Electronic Arts stock up on Q4 earnings
EmptySAN FRANCISCO -- Shares of Electronic Arts Inc. rose Friday, after adjusted third-quarter earnings exceeded Wall Street's expectations. But financial analysts wondered whether the world's biggest video game publisher was becoming overvalued.
The company said in a report after markets closed Thursday that its net income for the three months ended Dec. 31 dropped 38% to $160 million, or 50 cents per share, compared with $259 million, or 83 cents per share, during the same period last year.

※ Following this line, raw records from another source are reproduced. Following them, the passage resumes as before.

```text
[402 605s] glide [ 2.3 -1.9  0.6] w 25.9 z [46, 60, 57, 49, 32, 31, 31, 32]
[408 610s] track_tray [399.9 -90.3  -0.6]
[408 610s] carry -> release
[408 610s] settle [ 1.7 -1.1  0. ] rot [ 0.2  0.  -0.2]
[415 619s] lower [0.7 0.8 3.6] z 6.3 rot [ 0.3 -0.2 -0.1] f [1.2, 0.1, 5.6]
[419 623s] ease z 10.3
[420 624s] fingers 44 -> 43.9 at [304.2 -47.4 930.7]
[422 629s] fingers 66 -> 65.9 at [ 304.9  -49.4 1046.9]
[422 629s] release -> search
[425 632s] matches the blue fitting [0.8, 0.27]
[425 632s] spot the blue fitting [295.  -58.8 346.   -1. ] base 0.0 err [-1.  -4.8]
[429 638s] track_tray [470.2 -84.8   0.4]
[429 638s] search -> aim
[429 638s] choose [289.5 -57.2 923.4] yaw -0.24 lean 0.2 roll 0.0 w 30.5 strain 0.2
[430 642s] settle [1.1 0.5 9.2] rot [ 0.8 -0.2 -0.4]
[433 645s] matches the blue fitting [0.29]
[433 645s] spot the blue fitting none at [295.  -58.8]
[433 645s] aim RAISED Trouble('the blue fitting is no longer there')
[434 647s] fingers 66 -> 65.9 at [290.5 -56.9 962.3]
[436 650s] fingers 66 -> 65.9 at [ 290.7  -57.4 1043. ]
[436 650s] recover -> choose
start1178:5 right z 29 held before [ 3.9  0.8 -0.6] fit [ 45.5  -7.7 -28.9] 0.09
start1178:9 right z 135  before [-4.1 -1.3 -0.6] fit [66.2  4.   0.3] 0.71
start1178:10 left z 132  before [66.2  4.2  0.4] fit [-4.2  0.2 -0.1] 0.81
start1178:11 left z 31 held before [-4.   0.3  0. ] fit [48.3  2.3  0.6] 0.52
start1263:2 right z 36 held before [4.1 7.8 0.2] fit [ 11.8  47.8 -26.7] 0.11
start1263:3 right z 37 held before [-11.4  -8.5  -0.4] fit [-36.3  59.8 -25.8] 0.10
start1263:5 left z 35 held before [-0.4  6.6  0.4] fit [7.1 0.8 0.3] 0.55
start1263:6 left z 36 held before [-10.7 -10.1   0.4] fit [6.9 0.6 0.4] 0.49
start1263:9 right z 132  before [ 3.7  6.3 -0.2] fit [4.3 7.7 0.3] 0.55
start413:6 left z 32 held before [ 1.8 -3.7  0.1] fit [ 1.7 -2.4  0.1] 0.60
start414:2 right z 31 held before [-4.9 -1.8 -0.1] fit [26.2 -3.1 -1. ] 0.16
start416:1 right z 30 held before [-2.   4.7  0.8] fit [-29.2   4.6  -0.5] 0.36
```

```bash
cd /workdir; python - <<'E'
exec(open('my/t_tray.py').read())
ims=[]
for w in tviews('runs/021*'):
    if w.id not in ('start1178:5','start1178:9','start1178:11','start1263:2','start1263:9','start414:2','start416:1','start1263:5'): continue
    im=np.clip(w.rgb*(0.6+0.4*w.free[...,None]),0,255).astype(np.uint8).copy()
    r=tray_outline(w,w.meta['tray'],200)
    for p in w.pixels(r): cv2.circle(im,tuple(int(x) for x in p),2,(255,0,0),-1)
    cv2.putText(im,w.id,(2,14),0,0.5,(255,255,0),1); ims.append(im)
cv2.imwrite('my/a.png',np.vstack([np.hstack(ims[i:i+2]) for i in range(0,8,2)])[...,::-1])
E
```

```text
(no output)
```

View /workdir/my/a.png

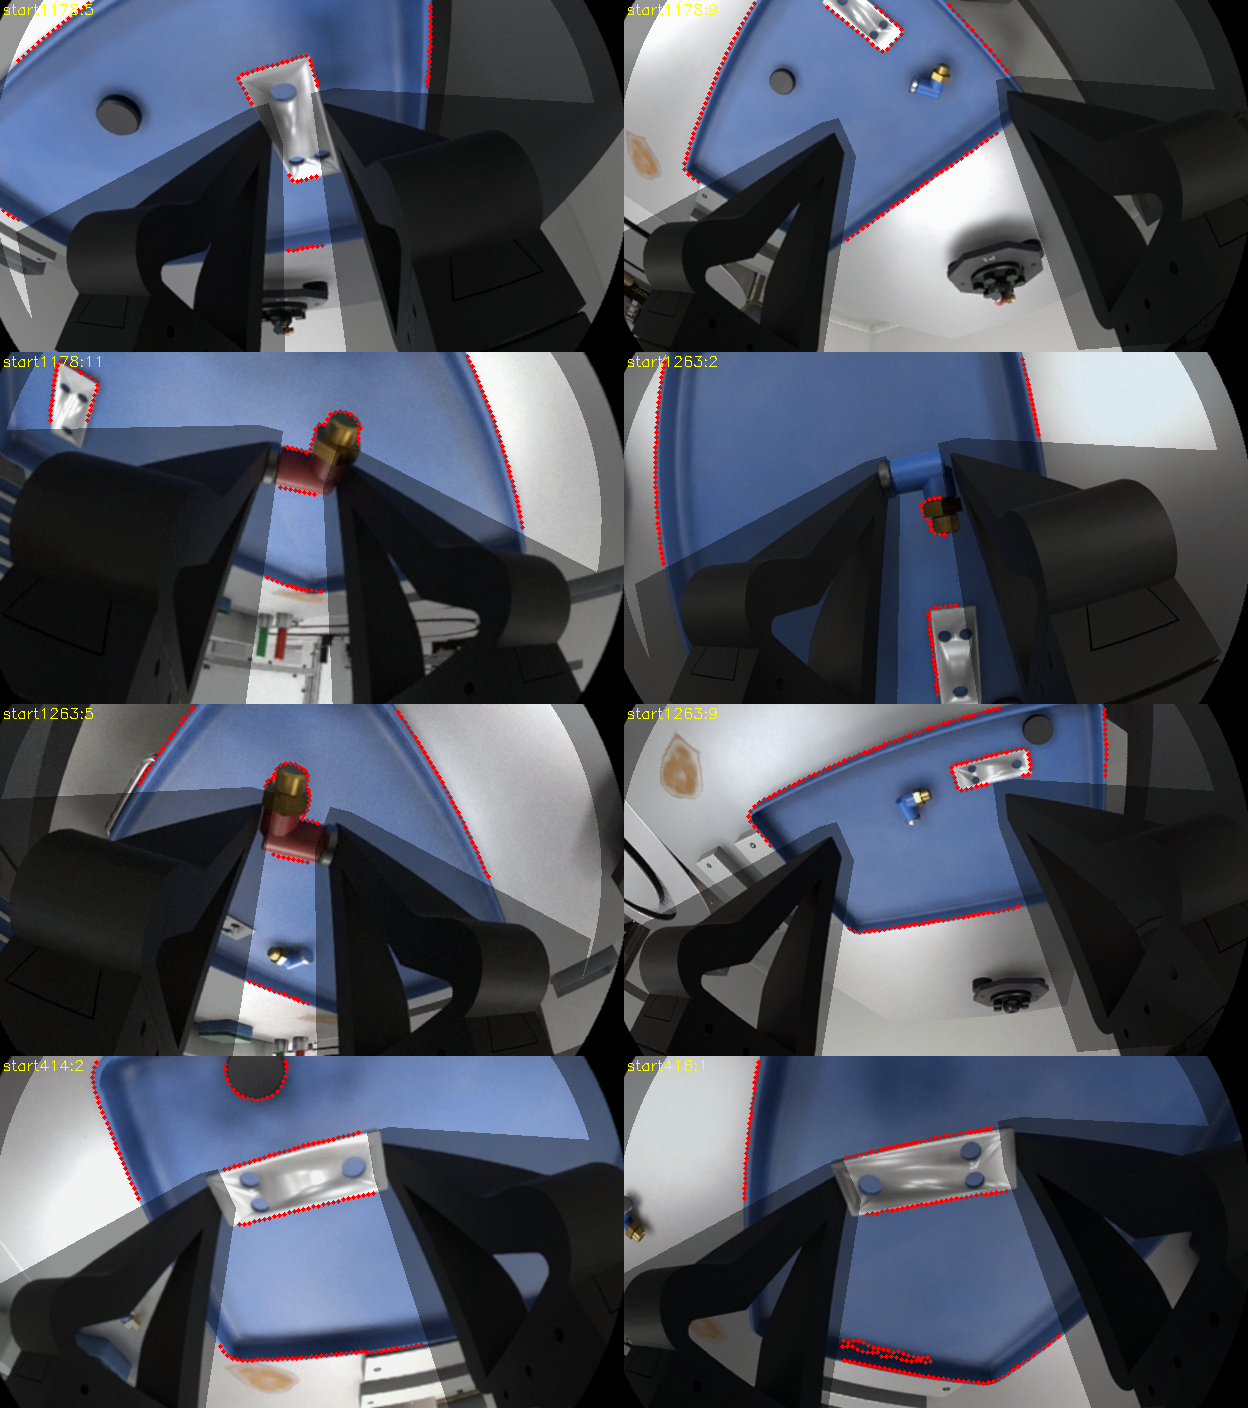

Executives blamed much of the decline on a $28 million charge resulting from a major accounting change in stock-based compensation. Not including that charge and other one-time expenses, EA earned $201 million, or 63 cents per share.
Revenue for the quarter rose less than 1% to $1.28 billion from $1.27 billion a year earlier.
Excluding special charges, analysts surveyed by Thomson Financial expected Redwood City-based EA to earn $184 million, or 57 cents per share, on sales of $1.27 billion.
EA shares rose 59 cents, or 1.17%, to close at $51.13 on the Nasdaq Stock Market
EA has been a solid investment with long-term investors, and the stock has increased nearly 70% since 2002. The company has a lock on sports titles -- one of the biggest, most reliable and most lucrative segments of the gaming industry.
EA's most popular titles in the last quarter were "Need for Speed Carbon," "FIFA 07," "The Simps 2 Pets" and "Madden NFL 07," with each game selling more than 3 million copies.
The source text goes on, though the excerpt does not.